Celia Hammond, membro da Câmara dos Representantes, a câmara baixa do Parlamento Federal da Austrália, do Partido Liberal do governo, disse à Câmara que os pais são uma parte fundamental de um sistema de apoio emocional para muitos imigrantes e suas famílias.

Kateryna Dmytrieva tentou, sem sucesso, trazer sua mãe da Ucrânia de volta para a Austrália.

“Minha mãe partiu no dia 2 de março de 2020 para o que deveria ser, tipo, uma viagem de três a quatro semanas à Ucrânia”, disse ela. “Nada indicava, neste momento, que as fronteiras estariam fechadas para sempre. Então ela foi embora e nunca mais voltou, e eu solicitei [uma] isenção cinco vezes e a resposta foi apenas 'Não estou isento' ”.

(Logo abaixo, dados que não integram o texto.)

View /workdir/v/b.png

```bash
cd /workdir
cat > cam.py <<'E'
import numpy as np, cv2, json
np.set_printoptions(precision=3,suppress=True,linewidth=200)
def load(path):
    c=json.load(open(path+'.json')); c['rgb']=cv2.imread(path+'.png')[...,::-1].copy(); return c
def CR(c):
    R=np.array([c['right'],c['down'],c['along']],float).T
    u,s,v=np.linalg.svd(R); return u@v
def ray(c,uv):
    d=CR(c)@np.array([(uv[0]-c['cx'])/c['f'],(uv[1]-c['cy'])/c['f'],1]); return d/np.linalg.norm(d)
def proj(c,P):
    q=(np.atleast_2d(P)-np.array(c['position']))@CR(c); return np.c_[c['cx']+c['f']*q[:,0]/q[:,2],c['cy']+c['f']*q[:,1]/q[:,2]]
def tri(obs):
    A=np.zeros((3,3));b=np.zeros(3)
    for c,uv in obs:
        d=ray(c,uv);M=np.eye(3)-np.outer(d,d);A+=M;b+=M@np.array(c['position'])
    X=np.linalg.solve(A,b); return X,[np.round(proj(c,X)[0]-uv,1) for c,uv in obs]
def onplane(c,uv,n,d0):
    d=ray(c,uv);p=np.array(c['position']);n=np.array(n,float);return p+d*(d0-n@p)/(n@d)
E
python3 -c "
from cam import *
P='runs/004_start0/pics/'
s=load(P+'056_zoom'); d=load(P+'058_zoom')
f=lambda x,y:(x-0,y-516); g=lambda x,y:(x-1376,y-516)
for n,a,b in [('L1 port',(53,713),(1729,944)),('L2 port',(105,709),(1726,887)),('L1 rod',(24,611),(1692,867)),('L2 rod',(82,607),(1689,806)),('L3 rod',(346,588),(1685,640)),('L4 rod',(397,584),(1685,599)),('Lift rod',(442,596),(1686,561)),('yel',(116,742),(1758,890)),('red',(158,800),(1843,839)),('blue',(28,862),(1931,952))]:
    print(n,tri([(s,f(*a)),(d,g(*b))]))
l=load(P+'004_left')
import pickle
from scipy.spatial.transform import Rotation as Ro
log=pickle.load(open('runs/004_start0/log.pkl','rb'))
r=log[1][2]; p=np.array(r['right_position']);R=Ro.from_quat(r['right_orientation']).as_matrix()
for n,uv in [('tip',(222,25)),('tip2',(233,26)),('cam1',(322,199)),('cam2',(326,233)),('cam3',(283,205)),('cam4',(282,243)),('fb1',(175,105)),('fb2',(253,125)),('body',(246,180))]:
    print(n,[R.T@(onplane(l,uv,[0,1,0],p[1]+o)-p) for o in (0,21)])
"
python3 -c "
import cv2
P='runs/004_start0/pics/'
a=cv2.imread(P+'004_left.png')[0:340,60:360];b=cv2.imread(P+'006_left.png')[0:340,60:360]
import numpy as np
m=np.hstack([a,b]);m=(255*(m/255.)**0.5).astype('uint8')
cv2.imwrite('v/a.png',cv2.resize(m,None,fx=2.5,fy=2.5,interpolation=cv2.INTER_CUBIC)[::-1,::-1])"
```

A petição foi apresentada ao Parlamento em Canberra e aguarda uma resposta do governo. A ministra de assuntos internos da Austrália, Karen Andrews, tem até 90 dias para responder.

A Austrália proibiu a maioria dos estrangeiros há mais de um ano para conter a disseminação do coronavírus. Os cidadãos que retornam do exterior enfrentam 14 dias de quarentena obrigatória no hotel, mas a capacidade é limitada. O governo afirma que provavelmente não será seguro reabrir as fronteiras internacionais até meados de 2022.